Why Is There No Price Competition in a 22-Trillion-Won Market?
A renovation can be one of the biggest transactions in a person's life. And yet, in this 22-trillion-won market, price competition barely works. Every contractor measures and formats its quotes differently, so a consumer has no way to place two quotes side by side and compare them objectively. In that gap, surprise charges and defect disputes become routine.
The burden isn't the consumer's alone. Contractors, too, lose one to three days of opportunity cost on every single quote. The information asymmetry is burning both sides of the deal at once. With close colleagues, I decided to tackle this with standardization and AI.
The Core Is Separating Measurement From Estimation
The heart of the solution is to separate measurement from estimation. When an inspector measures a site once, a single mobile LiDAR scan automatically generates 73 inspection items, a 3D mesh, 200 photos, and a risk grade. The factual basis for a quote is no longer different for each person -- it is produced on top of one standard.
On that shared basis, five vetted contractors compete only on unit price and margin over the same item structure. The consumer compares five quotes side by side in a single meeting. It is what makes renovation, for the first time, a market you can compare.
The Core of AX Is Building a Common Basis for Comparison
A principle I've stressed throughout my AX consulting repeats itself here. In a market with information asymmetry, the way to win is not better sales but building the common basis that makes comparison possible in the first place. The role of AI is exactly this: to generate that standard layer automatically from a single scan.

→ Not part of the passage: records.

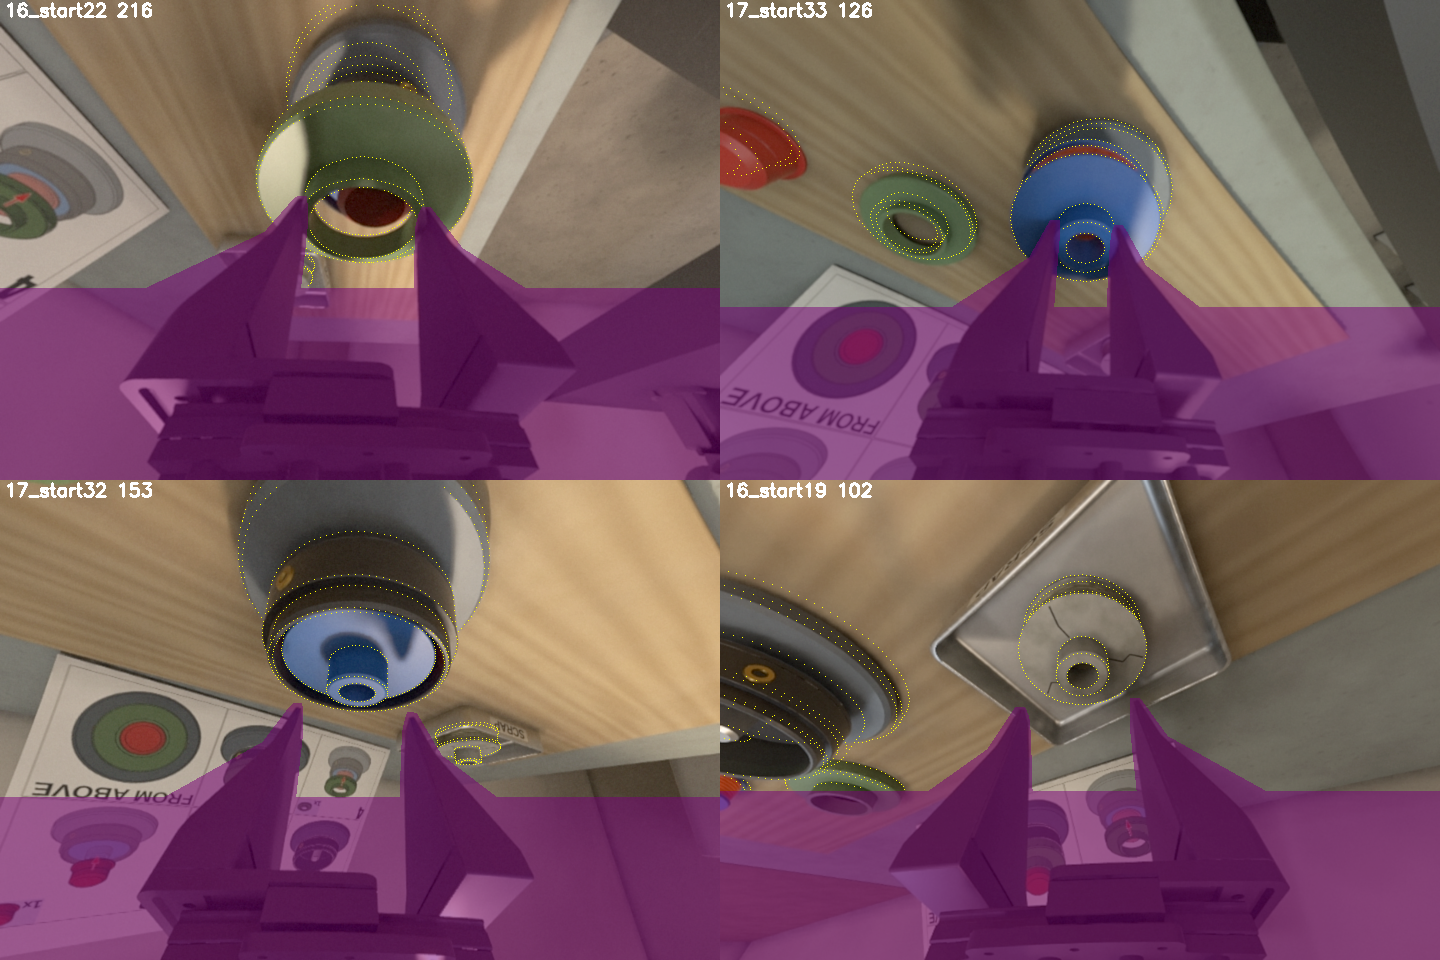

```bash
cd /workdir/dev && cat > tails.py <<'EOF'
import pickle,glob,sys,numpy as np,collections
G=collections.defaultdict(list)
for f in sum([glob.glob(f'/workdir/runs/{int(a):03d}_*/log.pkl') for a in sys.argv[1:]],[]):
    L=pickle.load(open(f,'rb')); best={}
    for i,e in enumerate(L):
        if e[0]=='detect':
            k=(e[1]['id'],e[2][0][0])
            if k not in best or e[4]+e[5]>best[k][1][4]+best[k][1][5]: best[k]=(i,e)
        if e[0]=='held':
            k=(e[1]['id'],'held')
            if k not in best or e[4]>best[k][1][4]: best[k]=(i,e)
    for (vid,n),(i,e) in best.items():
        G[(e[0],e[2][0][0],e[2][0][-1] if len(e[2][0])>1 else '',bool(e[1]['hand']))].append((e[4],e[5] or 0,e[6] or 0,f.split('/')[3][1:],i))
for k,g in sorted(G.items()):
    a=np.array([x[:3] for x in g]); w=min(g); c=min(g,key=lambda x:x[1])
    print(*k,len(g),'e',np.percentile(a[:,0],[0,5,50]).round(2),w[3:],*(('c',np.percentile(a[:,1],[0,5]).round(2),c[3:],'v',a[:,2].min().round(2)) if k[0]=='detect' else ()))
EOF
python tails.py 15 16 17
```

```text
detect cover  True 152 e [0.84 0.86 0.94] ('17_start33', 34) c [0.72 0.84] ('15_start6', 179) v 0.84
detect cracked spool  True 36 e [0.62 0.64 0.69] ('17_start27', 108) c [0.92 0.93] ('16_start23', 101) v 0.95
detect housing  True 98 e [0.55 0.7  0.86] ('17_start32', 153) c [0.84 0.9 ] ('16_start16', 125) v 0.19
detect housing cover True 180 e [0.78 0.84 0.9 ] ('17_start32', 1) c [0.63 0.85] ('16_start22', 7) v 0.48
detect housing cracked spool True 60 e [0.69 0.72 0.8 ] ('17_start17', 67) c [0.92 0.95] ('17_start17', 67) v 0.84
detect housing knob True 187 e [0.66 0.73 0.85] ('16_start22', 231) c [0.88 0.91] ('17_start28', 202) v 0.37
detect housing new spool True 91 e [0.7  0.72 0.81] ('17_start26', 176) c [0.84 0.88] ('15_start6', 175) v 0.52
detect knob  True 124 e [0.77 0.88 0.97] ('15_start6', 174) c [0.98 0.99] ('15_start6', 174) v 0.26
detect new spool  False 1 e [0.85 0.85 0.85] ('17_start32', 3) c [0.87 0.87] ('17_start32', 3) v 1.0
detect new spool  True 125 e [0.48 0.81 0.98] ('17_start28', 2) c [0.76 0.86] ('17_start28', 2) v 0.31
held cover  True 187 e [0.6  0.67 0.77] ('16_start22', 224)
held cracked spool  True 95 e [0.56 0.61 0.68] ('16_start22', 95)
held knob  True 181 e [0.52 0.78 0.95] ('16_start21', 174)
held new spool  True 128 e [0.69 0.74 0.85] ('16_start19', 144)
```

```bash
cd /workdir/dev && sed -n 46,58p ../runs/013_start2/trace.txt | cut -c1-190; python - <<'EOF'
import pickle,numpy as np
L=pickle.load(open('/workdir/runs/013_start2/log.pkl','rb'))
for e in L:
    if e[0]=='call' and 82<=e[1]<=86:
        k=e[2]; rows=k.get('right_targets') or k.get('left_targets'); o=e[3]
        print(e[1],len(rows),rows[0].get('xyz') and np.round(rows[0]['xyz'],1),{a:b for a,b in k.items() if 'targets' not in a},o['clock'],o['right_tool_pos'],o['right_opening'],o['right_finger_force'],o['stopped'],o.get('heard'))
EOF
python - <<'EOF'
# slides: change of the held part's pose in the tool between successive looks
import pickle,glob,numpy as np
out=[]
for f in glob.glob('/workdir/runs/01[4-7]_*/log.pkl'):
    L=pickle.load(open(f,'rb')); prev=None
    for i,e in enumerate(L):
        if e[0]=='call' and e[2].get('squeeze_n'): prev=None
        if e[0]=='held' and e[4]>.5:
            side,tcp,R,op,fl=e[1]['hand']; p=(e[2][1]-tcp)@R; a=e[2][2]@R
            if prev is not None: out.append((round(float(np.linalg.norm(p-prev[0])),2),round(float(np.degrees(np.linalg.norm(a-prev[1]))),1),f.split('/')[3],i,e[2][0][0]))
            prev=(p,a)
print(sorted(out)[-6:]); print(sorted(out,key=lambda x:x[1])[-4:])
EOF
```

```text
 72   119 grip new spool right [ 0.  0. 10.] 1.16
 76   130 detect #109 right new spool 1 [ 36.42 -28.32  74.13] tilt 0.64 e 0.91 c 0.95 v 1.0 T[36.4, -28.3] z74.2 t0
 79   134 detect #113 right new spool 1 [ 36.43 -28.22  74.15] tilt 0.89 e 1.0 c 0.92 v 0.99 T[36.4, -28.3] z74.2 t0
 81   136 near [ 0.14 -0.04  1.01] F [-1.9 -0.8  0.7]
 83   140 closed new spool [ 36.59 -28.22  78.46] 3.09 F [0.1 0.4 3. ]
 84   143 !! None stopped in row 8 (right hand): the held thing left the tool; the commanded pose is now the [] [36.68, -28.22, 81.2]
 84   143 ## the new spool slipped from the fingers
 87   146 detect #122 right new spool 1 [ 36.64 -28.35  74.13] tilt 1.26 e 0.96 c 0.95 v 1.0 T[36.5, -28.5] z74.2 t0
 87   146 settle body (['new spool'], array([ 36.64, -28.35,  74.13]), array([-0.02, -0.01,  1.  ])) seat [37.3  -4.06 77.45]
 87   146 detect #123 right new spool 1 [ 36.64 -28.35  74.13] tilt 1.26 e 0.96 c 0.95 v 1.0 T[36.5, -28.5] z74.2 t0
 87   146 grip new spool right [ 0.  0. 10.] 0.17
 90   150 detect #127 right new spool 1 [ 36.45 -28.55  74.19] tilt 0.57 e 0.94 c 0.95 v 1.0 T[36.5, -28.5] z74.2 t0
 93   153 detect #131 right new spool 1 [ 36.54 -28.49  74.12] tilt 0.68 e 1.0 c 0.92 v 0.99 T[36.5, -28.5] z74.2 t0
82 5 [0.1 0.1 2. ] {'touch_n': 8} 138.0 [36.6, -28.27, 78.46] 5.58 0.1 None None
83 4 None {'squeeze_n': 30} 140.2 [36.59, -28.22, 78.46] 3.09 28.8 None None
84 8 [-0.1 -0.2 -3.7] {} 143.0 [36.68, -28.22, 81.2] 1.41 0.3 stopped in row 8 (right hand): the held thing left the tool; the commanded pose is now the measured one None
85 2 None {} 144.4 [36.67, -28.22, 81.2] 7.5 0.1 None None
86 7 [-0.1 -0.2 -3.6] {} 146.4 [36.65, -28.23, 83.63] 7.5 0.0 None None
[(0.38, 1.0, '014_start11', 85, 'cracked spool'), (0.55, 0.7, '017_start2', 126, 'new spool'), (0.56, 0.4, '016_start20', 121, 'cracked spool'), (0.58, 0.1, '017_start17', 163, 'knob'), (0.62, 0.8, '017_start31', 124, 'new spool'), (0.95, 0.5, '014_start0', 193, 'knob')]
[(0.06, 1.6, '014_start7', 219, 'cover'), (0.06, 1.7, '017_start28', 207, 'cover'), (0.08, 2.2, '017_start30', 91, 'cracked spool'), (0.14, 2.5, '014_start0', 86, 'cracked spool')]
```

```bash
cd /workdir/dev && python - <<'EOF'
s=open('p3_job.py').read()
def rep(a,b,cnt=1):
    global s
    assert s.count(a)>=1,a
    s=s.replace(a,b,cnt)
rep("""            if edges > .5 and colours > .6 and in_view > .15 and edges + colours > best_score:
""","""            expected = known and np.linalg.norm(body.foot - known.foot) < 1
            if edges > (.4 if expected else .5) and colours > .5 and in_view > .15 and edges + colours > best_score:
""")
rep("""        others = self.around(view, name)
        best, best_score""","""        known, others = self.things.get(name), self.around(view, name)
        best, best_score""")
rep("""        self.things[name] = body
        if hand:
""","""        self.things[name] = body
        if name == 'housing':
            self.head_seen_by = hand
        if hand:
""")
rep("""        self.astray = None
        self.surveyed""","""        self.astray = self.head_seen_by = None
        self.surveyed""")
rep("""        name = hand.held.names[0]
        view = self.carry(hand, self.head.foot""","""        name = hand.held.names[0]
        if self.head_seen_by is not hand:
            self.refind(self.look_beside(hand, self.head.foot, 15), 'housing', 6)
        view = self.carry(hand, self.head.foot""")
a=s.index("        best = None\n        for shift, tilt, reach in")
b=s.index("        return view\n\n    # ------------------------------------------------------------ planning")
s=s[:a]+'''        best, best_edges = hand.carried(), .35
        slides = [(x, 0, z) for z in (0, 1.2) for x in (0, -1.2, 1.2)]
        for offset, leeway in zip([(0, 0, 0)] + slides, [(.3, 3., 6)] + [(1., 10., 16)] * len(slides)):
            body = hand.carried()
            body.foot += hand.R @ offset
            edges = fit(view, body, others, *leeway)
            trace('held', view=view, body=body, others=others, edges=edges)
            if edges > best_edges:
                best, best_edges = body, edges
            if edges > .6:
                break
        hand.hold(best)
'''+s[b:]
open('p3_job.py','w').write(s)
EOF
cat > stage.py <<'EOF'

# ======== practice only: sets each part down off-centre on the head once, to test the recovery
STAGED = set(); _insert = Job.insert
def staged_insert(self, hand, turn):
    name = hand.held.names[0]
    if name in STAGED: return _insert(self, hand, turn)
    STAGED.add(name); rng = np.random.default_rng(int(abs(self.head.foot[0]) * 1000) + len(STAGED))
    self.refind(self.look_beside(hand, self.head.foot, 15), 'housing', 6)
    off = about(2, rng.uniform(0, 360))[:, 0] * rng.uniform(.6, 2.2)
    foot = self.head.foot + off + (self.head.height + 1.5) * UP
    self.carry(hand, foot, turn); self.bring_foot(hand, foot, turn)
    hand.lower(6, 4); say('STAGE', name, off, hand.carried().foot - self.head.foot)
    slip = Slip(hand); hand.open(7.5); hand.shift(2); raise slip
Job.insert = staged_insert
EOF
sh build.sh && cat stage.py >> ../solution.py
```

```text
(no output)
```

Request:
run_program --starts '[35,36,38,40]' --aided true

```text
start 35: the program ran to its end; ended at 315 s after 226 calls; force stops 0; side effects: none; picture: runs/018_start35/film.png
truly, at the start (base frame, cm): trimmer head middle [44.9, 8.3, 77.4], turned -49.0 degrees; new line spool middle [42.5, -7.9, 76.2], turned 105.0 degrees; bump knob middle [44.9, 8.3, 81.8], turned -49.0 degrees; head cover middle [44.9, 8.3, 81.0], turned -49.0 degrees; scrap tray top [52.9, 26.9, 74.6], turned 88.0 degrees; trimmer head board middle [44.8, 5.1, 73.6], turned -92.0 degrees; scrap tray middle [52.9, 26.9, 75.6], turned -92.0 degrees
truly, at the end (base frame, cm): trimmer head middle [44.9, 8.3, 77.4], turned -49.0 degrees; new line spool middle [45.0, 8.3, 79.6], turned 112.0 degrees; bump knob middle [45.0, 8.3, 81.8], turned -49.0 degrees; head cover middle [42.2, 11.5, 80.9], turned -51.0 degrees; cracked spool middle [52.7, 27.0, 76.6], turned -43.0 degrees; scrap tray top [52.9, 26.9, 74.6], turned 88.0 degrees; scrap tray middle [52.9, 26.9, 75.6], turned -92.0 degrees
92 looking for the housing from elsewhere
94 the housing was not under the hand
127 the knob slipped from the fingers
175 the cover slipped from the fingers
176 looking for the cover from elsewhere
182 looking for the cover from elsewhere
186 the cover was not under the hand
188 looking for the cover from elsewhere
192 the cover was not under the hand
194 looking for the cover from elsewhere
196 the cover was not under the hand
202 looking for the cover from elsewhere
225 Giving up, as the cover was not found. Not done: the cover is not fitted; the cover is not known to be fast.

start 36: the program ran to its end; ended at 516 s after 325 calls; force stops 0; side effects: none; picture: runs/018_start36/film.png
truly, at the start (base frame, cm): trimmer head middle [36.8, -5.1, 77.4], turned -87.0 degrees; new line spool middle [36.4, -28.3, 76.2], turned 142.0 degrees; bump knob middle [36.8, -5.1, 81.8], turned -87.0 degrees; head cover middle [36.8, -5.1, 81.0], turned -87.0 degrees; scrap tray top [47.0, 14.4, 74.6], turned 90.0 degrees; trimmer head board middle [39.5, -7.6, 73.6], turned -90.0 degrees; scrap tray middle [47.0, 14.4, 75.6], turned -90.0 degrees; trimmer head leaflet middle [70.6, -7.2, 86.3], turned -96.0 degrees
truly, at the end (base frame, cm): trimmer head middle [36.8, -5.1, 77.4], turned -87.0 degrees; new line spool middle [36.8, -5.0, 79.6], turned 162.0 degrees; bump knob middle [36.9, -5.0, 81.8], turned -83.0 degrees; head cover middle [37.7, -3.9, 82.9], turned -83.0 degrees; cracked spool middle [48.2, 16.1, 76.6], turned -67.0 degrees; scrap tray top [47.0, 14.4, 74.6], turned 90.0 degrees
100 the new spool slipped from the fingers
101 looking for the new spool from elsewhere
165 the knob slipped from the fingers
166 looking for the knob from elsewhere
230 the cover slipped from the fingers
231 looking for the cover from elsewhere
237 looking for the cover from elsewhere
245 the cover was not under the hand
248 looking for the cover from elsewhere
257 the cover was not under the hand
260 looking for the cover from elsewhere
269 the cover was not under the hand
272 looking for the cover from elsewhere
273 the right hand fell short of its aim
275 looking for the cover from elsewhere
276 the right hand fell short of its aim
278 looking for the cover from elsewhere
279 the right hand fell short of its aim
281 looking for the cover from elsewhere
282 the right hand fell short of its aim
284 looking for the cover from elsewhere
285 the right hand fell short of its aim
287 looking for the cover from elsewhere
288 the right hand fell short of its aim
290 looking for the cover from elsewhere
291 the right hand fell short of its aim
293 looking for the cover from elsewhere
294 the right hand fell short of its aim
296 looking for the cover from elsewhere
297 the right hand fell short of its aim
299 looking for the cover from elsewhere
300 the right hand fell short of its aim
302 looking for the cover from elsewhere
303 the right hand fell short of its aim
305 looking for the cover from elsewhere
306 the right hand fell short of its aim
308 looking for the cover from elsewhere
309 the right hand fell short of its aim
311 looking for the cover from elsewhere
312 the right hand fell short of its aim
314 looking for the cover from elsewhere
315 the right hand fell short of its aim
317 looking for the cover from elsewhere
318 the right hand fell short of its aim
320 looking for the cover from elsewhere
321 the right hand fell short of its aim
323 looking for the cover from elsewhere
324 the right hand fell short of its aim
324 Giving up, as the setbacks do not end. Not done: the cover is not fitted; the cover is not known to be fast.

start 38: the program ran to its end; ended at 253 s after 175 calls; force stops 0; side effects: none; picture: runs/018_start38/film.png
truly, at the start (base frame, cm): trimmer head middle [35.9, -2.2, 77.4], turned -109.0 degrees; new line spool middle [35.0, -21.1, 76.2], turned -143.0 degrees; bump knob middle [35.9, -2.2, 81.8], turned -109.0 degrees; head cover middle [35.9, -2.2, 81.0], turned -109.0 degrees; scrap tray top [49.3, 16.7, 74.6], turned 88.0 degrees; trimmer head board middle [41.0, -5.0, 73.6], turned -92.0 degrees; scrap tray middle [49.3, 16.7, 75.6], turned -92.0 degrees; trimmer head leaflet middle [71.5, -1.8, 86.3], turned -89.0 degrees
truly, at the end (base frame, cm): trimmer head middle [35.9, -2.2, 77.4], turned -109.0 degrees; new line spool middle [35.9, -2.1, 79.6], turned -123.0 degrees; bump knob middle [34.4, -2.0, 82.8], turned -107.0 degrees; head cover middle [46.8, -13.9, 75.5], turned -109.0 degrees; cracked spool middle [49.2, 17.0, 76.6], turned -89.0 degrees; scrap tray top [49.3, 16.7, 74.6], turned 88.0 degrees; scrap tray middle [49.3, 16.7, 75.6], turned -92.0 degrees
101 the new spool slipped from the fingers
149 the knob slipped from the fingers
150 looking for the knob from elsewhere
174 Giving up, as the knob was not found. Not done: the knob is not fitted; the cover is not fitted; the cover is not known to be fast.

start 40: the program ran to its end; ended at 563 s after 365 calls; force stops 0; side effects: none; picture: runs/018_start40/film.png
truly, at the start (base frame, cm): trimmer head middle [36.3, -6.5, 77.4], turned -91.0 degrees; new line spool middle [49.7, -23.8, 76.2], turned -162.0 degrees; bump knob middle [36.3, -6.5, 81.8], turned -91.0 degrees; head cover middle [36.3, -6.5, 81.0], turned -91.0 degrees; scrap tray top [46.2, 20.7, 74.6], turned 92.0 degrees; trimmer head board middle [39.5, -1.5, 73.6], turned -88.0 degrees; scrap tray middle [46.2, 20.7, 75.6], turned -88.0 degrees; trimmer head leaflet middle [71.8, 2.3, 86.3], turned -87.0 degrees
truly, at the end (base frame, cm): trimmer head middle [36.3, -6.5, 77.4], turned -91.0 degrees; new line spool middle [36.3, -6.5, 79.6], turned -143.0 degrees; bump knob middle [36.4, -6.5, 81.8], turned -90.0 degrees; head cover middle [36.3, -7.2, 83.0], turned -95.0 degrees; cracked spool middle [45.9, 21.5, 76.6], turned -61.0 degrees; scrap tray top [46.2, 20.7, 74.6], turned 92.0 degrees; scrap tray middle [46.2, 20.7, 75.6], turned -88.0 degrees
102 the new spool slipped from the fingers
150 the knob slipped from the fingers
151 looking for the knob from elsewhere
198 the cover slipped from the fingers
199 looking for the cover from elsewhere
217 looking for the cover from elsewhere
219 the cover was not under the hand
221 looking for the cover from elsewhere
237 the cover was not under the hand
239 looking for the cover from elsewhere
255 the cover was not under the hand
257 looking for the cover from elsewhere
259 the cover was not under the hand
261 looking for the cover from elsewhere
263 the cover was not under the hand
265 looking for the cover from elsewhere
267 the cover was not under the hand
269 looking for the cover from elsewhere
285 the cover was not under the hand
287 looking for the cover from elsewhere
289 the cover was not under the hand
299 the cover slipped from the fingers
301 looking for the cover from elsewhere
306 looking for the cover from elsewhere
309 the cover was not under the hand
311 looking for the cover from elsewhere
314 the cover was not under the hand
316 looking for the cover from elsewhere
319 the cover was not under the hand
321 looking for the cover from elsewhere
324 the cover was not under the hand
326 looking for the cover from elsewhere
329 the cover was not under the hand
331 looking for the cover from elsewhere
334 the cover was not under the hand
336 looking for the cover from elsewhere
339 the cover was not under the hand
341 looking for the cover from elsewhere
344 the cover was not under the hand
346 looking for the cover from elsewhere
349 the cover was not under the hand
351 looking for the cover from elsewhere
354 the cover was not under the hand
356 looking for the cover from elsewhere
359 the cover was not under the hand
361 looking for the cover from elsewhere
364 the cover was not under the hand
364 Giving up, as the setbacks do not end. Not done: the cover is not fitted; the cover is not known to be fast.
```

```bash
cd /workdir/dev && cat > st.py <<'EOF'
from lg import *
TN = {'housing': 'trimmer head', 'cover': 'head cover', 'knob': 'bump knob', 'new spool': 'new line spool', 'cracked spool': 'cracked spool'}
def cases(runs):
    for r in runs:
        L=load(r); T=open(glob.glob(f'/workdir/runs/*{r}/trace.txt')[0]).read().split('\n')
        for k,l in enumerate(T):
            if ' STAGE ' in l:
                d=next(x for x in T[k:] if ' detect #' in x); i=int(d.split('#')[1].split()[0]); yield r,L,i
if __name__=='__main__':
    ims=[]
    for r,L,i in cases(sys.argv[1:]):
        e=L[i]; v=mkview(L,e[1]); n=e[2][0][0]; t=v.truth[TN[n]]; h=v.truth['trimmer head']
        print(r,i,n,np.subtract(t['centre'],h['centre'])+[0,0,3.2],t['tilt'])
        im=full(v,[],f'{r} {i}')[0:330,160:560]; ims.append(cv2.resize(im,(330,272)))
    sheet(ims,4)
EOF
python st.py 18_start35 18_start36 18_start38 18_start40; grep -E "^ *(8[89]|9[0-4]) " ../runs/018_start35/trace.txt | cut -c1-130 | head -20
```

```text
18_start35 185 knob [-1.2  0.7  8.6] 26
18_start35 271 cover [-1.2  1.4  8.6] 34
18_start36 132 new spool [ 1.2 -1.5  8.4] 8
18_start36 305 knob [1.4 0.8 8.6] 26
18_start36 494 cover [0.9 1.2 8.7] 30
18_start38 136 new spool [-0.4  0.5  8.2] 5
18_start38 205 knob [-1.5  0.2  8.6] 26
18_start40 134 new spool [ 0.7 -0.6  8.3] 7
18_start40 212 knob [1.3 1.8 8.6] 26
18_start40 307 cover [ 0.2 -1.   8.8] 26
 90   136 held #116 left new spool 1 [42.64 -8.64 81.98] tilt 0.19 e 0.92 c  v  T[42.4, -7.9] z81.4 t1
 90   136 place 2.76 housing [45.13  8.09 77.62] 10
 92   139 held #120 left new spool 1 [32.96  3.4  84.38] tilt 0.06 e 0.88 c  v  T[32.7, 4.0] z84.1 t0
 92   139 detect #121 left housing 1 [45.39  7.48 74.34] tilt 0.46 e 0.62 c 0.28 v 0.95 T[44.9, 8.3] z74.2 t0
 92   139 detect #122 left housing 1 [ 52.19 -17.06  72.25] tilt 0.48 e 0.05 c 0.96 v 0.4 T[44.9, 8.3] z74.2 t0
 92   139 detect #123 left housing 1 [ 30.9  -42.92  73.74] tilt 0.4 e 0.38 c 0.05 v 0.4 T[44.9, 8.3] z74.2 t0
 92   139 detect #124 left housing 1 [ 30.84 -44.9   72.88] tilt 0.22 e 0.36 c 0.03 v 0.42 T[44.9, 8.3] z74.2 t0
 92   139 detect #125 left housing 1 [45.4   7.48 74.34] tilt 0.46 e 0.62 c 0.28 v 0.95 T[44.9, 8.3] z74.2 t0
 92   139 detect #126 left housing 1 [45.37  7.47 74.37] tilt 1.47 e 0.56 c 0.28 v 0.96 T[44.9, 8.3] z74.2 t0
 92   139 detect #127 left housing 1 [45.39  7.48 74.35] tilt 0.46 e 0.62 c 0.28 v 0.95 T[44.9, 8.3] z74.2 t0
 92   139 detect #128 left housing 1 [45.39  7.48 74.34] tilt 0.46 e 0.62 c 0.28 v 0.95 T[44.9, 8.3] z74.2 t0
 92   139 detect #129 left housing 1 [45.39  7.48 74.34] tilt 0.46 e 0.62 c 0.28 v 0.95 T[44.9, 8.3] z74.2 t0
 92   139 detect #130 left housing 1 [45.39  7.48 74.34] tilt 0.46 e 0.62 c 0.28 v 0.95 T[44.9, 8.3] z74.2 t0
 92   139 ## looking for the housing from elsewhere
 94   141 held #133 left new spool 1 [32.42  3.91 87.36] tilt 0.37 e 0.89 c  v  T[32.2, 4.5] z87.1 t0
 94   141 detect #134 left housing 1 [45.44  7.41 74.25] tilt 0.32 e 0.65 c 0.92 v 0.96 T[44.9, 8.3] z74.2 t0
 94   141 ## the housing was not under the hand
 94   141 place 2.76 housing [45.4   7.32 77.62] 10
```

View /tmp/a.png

When you structure the ambiguous, hands-on judgment work into a machine-readable, identical item system, competition and comparison finally become possible on top of it. The principle I've preached in consulting -- this time I'm testing it myself, as a founder.
Built 100% With Vibe Coding, From the MVP On
The way we build is AI-native, too. From the MVP on, we are writing 100% of the code with Vibe Coding. The person sets the goals and the judgment criteria; execution is left to AI. That is how even a team that isn't large can push a real product forward.
We are currently running an alpha and raising a seed round. There is still much to prove, but the direction is clear: to turn a market locked in information asymmetry into one you can compare -- for the first time -- through standardization and AI.